Preheat the oven to 350 degrees.
In a large bowl, beat the butter and sugar together until light and fluffy, about 2-3 minutes. Add in the eggs and vanilla and beat until creamy.
1 cup butter, 1 ¾ c sugar, 2 eggs, 1 tsp vanilla
Add in the flour, salt, baking powder, baking soda and matcha powder and mix. The dough will be stiff, but be patient as it will come together.
3 cup flour, 1 tsp salt, 1 tsp baking powder, 1 tsp baking soda, 6 tsp matcha powder
Use a 1 ½” Tbsp cookie scoop to achieve uniform cookie sizes and scoop the dough onto a baking sheet, spacing the cookies about 2-3” apart.
Place in the oven and bake for 10-11 minutes, just until the edges start to turn golden. Remove and let the cookies cool on the pan for about 3 minutes before transferring to a cooling rack to come to room temperature.
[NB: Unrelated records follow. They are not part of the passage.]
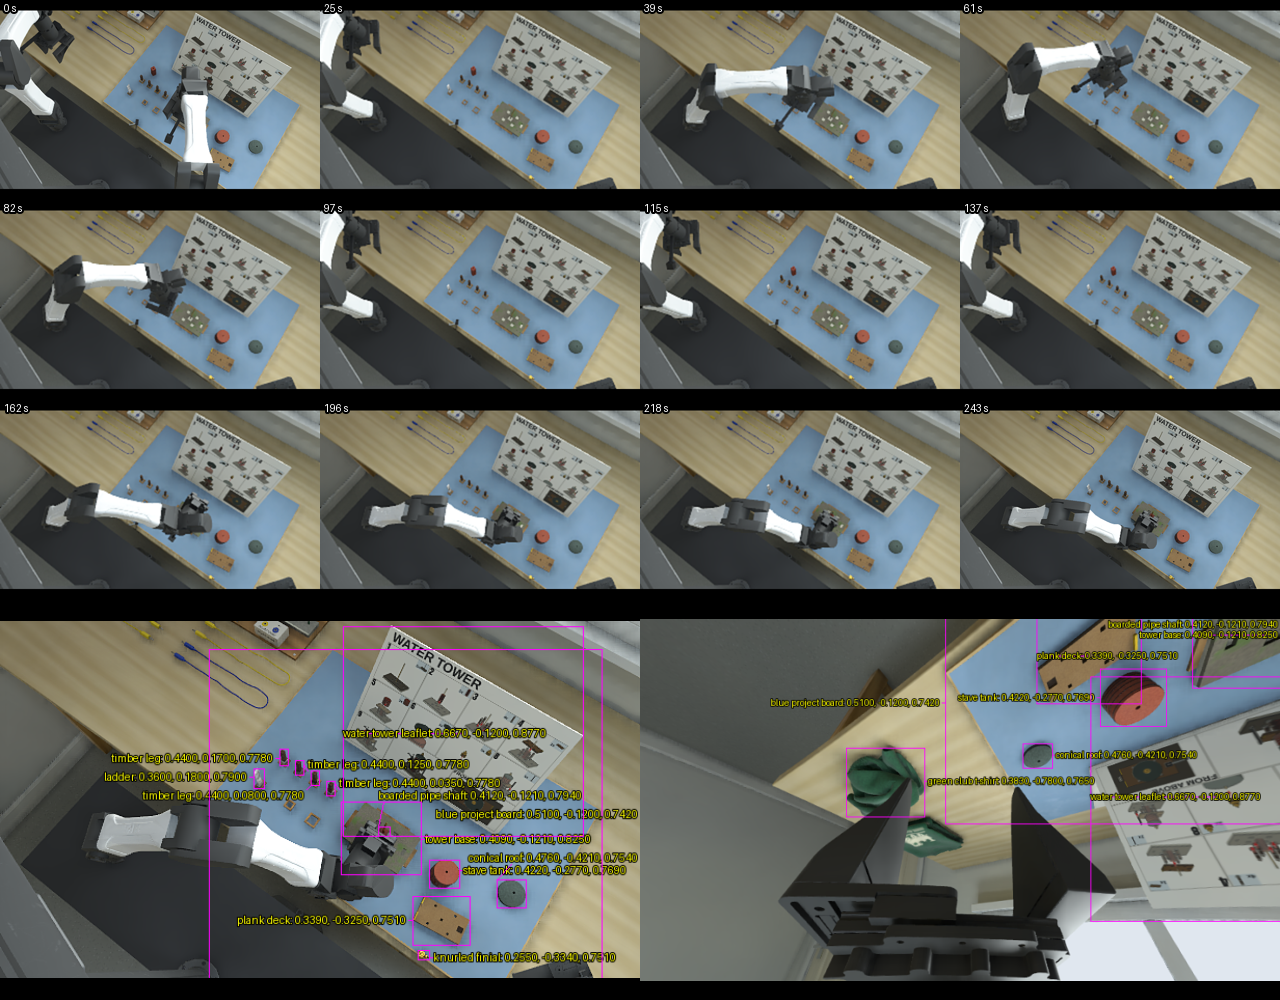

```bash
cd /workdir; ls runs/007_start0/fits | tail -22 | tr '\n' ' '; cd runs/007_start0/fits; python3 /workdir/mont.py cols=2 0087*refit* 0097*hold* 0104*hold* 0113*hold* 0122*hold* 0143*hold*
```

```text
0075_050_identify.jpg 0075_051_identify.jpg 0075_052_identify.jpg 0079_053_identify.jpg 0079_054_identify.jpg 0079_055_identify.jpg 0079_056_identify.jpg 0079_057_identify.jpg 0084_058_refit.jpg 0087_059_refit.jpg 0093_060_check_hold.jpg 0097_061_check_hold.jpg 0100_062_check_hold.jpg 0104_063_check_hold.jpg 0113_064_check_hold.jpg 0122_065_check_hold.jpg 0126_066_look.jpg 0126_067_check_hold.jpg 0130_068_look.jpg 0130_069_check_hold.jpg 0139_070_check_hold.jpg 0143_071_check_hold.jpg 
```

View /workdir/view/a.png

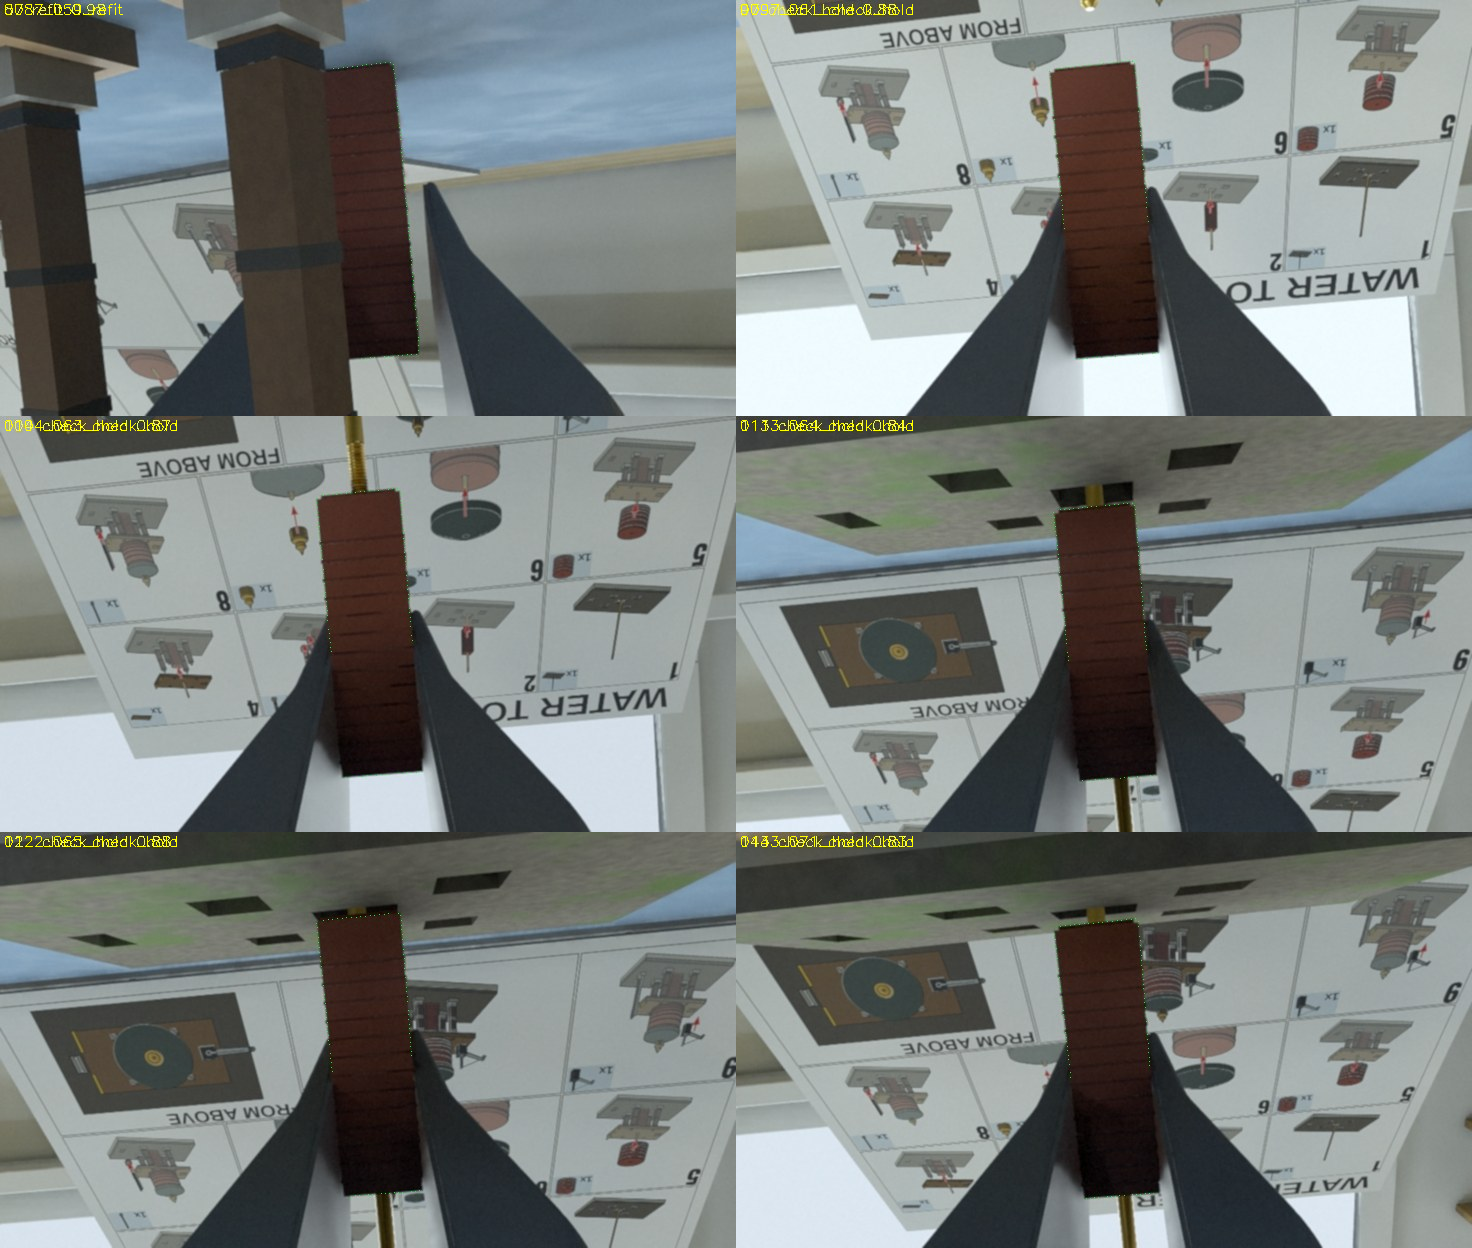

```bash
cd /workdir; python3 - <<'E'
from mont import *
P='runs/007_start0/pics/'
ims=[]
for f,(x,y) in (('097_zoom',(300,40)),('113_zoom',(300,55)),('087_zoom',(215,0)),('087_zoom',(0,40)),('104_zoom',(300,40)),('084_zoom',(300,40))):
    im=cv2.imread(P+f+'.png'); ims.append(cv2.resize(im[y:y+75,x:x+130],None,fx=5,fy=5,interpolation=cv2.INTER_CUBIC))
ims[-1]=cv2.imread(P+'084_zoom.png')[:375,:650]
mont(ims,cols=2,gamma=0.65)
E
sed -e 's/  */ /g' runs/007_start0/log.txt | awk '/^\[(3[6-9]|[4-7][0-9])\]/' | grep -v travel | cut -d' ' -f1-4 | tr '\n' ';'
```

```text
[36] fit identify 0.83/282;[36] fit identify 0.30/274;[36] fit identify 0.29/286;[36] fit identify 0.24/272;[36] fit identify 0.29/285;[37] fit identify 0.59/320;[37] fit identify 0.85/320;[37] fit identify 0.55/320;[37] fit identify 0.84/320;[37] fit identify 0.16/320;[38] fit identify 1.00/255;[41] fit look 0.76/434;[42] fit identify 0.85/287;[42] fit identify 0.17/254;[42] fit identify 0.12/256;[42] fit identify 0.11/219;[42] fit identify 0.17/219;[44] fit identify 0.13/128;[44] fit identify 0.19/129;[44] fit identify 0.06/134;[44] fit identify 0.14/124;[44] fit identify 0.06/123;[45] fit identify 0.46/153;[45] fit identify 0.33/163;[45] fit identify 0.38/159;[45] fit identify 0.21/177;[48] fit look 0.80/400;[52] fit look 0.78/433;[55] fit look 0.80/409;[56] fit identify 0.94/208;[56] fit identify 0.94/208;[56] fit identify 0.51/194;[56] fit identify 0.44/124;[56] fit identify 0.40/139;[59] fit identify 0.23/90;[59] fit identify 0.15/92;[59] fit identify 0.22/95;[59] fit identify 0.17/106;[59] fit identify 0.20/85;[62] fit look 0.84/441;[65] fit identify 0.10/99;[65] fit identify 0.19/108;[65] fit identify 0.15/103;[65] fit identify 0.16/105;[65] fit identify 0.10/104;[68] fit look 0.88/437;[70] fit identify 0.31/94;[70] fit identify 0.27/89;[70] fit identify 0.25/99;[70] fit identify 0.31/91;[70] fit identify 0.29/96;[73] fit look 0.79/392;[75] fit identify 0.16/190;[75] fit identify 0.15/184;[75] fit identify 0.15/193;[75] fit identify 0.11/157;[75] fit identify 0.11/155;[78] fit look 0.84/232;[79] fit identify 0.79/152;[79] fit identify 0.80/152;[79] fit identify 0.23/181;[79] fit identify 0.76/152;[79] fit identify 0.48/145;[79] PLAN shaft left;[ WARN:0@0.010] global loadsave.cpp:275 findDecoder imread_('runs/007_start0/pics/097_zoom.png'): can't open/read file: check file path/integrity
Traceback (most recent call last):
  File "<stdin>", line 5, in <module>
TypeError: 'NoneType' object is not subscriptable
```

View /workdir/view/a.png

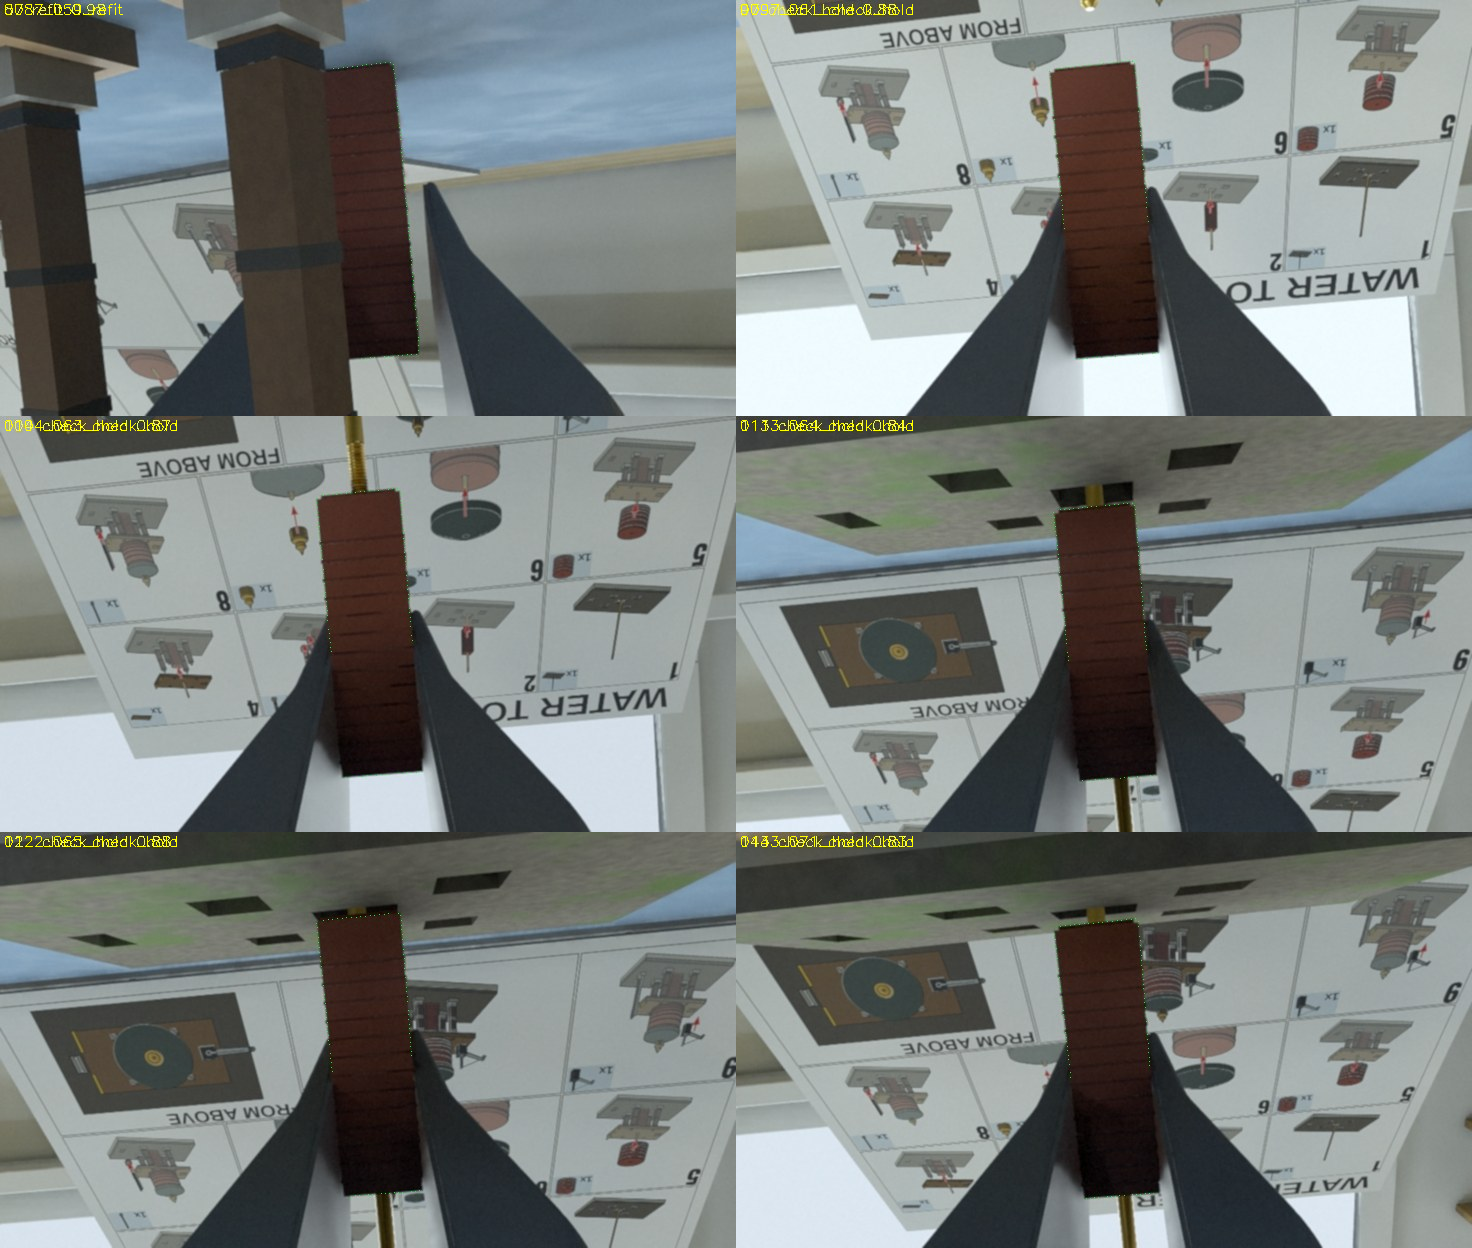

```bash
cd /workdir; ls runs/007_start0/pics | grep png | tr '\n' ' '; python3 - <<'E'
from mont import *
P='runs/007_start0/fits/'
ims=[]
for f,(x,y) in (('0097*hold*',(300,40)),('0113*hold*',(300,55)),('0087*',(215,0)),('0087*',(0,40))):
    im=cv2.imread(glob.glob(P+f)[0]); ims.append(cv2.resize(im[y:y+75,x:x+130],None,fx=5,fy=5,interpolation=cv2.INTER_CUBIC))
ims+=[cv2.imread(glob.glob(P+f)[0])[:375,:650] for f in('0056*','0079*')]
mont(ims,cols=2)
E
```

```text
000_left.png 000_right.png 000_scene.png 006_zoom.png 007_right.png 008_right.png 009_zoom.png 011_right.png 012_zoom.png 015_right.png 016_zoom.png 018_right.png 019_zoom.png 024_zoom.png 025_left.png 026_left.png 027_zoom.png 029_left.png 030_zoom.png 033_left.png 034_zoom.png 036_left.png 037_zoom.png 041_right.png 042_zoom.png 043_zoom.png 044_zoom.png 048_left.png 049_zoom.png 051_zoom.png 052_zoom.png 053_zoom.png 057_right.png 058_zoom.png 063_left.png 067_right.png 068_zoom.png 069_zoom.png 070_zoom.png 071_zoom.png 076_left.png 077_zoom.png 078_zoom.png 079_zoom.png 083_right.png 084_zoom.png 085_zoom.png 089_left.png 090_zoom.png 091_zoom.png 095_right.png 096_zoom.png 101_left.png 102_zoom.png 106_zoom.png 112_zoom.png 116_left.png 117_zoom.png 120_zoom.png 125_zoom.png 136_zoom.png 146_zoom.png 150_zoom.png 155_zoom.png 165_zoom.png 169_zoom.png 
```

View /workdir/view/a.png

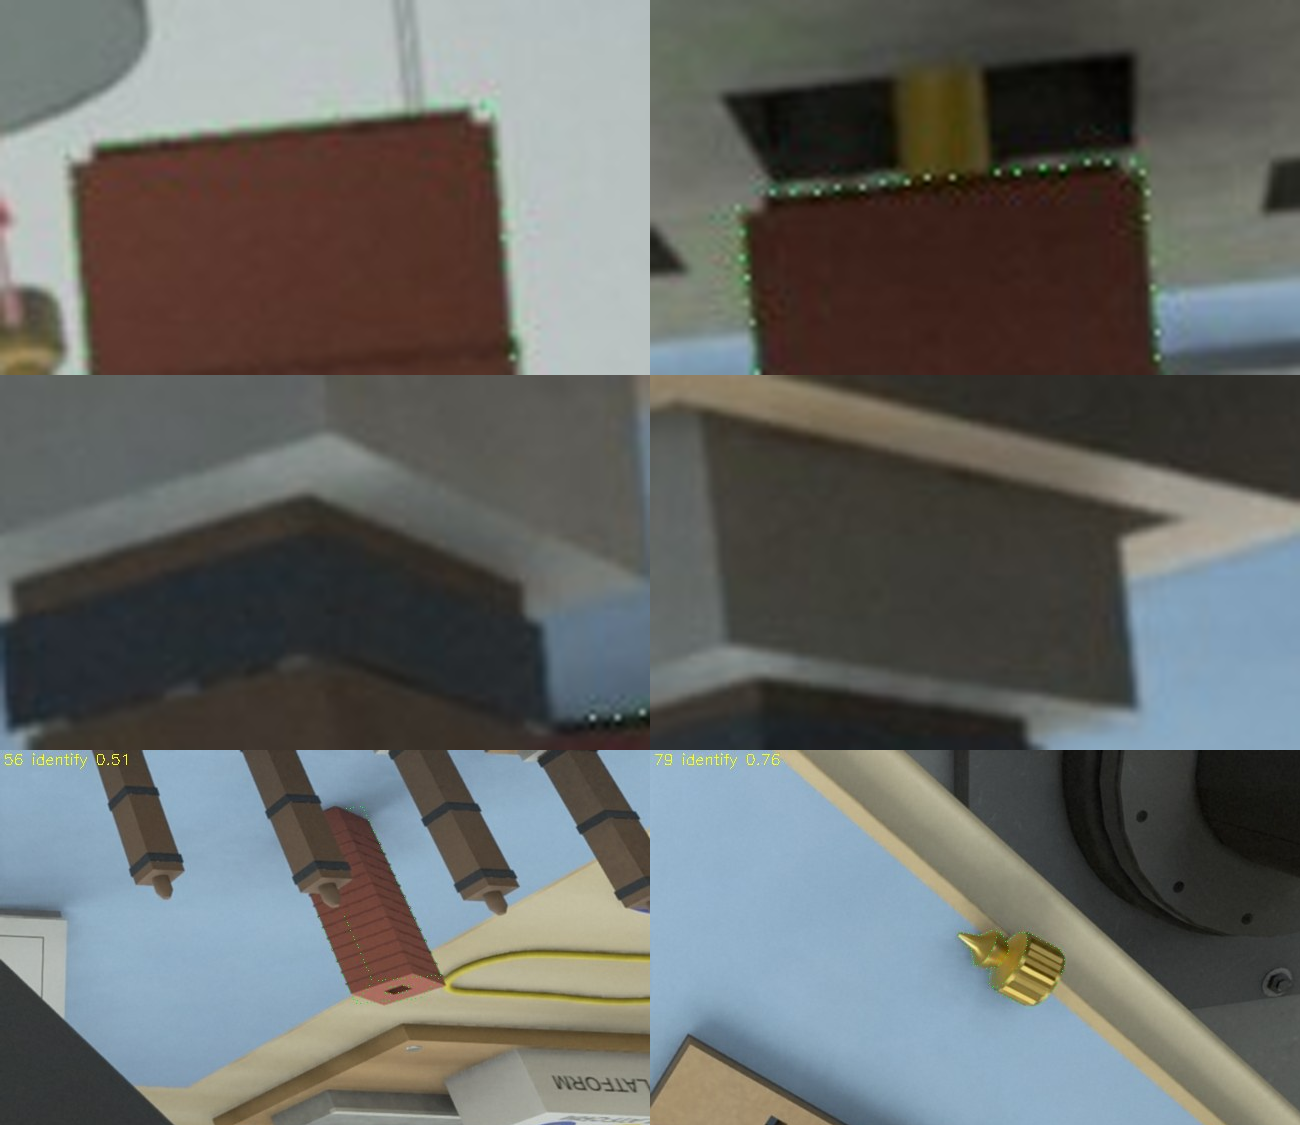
To make the filling, place the butter in a medium sized bowl and beat for 1-2 minutes until the butter lightens in color. Add in the vanilla and powdered sugar and beat until creamy.
½ cup butter, 2 cup powdered sugar, 2 tsp vanilla
Place the filling into a piping bag with a circle tip (#12 shown) and pipe the filling onto one side of the cookie in a circular motion. Top with another cookie and gently press the cookies together so the frosting adheres to both sides and creates a sandwich. Repeat until all the cookies are paired into sandwiches.
Store any leftovers in an airtight container for up to 4 days.